New Jersey law provides that surviving spouses have the right to a minimum “elective share” equal to one-third of the “augmented estate.” The augmented estate is essentially the decedent spouse’s probate estate, which includes all assets passing under the decedent’s Will, plus certain assets transferred by the decedent during lifetime in which he or she retained some type of control, or which were made within two years of death. The augmented estate also includes joint accounts with someone other than the surviving spouse, but does not include life insurance, joint annuities or pensions (although there are federal rules which grant a surviving spouse survivor benefits in pensions and certain retirement plans which would override New Jersey law).
Here’s the catch if you are a surviving spouse looking to claim an elective share: (1) you must be living together as spouses at the time your spouse passes away; (2) you must actually file a complaint in court within six months of the appointment of the decedent spouse’s executor; and (3) the law is needs-based, which means that if you have your own property, either acquired independently or inherited from your spouse, that is equal to or in excess of the elective share amount, the elective share is deemed satisfied and you are entitled to nothing beyond what is provided under the Will.
For example, assume George has $1,000,000 in assets that pass under his Will.

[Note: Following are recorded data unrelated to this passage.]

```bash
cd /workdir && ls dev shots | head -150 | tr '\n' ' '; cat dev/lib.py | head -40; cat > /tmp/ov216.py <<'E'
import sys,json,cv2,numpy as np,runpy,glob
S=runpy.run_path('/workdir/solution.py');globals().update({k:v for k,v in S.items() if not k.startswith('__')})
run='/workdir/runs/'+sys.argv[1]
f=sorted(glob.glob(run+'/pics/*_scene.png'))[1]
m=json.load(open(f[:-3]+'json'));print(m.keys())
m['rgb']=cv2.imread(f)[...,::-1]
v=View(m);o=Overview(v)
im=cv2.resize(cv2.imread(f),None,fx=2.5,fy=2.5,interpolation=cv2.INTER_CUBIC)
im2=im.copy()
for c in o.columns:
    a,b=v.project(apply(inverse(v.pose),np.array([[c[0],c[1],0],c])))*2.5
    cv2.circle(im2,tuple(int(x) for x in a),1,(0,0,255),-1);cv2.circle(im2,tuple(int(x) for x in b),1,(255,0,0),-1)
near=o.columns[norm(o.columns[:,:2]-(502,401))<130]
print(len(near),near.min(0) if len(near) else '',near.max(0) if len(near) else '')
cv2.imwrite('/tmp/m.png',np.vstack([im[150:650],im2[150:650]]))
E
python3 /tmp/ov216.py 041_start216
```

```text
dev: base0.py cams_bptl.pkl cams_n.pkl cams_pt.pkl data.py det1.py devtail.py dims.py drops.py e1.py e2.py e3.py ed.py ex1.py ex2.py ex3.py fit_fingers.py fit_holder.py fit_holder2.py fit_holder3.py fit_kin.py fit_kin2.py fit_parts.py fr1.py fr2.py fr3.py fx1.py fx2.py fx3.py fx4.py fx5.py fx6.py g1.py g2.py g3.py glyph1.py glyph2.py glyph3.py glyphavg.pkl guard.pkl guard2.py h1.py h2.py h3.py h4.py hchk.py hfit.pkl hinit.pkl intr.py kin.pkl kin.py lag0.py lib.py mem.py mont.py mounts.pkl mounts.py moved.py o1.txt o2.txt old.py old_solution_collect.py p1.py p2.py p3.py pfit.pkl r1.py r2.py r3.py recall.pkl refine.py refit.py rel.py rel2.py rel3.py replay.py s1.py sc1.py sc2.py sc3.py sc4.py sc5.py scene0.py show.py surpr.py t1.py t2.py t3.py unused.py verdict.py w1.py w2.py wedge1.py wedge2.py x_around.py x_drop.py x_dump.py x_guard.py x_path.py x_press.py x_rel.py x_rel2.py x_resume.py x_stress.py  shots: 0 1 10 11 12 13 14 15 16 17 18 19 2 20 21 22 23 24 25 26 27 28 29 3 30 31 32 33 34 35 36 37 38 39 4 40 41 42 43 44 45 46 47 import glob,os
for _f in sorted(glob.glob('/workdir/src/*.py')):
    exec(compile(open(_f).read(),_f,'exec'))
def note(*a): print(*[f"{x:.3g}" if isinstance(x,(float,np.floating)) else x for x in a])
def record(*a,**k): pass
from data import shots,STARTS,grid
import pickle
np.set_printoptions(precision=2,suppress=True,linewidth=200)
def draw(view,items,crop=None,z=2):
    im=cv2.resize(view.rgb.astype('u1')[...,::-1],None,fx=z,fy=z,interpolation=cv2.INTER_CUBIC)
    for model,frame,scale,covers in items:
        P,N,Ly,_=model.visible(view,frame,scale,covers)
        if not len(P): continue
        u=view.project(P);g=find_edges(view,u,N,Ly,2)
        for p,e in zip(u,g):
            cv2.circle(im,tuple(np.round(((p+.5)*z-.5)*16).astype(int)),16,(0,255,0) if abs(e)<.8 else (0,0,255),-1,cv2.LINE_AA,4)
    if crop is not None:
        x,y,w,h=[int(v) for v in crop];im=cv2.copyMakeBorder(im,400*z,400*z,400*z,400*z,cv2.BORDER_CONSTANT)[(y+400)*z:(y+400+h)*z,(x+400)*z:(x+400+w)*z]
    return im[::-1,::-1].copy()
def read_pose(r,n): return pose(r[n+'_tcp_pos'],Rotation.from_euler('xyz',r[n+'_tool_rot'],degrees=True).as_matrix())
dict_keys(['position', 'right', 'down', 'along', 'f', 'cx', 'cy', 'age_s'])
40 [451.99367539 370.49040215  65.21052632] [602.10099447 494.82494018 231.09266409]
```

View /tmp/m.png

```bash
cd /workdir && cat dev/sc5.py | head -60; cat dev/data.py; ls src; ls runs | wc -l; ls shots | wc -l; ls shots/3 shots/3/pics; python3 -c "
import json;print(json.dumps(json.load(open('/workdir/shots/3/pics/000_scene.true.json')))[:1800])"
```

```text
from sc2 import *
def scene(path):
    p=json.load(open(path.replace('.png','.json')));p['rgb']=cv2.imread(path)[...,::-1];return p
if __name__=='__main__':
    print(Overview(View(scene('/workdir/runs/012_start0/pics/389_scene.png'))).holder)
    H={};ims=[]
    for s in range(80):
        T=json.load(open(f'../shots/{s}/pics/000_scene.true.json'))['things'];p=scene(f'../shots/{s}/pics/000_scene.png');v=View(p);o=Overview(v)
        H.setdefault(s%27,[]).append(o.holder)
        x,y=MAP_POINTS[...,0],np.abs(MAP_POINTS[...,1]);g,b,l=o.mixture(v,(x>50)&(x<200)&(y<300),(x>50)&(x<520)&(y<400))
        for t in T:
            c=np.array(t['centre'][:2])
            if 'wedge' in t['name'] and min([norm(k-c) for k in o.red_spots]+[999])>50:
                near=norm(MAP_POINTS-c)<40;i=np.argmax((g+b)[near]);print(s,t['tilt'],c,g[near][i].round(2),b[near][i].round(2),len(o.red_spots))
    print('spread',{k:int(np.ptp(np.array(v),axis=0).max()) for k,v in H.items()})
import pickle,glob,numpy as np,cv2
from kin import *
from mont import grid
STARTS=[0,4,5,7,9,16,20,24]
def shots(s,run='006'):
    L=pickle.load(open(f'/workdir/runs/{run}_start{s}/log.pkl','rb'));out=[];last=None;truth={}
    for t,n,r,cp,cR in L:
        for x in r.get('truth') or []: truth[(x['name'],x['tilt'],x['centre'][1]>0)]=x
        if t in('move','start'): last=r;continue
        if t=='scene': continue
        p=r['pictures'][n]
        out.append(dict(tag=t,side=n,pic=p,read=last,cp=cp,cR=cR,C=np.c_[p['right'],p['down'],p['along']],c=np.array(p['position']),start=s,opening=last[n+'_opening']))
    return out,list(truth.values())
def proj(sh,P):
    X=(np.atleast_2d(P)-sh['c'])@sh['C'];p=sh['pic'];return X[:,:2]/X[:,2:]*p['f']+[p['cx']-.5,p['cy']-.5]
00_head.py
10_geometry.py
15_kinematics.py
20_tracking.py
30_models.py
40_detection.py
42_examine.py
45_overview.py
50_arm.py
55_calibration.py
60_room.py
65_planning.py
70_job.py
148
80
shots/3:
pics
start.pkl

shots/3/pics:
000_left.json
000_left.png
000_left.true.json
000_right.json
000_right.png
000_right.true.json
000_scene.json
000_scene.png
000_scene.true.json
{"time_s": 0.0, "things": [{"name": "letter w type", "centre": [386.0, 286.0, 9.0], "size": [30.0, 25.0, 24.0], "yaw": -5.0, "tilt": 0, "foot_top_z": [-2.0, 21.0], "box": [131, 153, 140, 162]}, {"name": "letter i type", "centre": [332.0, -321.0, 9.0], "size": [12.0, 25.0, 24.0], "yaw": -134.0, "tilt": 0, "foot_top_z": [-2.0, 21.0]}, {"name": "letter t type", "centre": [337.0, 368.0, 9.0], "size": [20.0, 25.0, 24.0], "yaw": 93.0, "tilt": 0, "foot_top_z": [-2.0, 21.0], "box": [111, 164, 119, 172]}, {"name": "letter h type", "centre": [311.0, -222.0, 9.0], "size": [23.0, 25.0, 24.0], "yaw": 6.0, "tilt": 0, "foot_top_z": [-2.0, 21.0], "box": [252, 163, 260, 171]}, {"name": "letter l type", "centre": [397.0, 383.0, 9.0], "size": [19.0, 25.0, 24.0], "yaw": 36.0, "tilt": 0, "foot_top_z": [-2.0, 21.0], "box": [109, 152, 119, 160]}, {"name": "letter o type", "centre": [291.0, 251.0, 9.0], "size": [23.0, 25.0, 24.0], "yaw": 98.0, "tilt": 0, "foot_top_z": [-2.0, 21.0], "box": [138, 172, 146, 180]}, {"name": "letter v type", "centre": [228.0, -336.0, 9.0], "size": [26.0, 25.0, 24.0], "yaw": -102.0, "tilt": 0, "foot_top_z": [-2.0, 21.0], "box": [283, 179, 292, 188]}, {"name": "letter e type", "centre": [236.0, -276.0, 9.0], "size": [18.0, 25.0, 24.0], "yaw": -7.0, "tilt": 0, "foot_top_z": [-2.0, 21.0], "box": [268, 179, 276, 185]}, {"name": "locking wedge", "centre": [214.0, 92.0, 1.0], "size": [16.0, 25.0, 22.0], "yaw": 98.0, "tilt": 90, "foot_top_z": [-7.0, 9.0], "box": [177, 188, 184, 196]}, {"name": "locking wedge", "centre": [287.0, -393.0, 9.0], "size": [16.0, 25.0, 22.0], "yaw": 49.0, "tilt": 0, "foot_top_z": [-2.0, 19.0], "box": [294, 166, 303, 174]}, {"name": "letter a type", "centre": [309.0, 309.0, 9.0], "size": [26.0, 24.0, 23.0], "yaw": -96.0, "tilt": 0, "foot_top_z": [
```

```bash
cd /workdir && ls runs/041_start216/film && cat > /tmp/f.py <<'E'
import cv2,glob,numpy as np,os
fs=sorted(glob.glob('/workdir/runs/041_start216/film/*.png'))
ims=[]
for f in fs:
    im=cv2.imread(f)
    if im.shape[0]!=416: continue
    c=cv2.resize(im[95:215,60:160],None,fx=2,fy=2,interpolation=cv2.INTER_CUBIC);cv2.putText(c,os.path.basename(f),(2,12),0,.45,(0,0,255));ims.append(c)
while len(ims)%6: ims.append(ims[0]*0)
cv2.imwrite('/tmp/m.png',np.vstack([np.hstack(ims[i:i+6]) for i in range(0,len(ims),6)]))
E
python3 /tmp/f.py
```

The beneficiaries under the Will are his children. Martha’s elective share amount is one-third of that amount, $333,333. However, Martha accumulated $500,000 of her own assets so the elective share would be deemed satisfied and Martha would not be entitled to anything under the Will. Similarly, if George designated Martha as the beneficiary of a $500,000 life insurance policy, the elective share would be deemed satisfied since the value of what Martha received outside of the Will exceeded her elective share amount.
The lesser known cousin of the elective share is the “omitted spouse.” If, before being married, someone executes a Will that makes no provision for a future spouse, and that person then dies, the surviving spouse is, with some exceptions, entitled to an “intestate share” of the deceased spouse’s estate. When someone dies without a Will they are said to have died “intestate,” and New Jersey law dictates the manner in which that person’s estate is distributed. The amount received by a spouse under intestacy laws varies depending upon whether the decedent had children and whether his or her parents are surviving, but it can include the entire estate.
For example, assume George and Martha get married but never get around to updating their Wills. They have no children, and George’s parents are deceased. George passes away and his Will designates his siblings as beneficiaries. Martha is an omitted spouse, and as such, is entitled to the entire estate notwithstanding the provisions of the Will.
If George’s parents are surviving, Martha will receive the first 25% of the estate, but not less than $50,000 nor more than $200,000, plus 75% of the balance (the parents receive the remaining 25%).
If George designates his daughter from a prior marriage as the beneficiary under his Will rather than his siblings, Martha will be entitled to the first 25% of the estate but not less than $50,000 nor more than $200,000, plus one-half of the balance (George’s daughter will receive the rest).
Note that it is common in premarital agreements for spouses to waive elective share and omitted spouse rights, in which case neither right applies.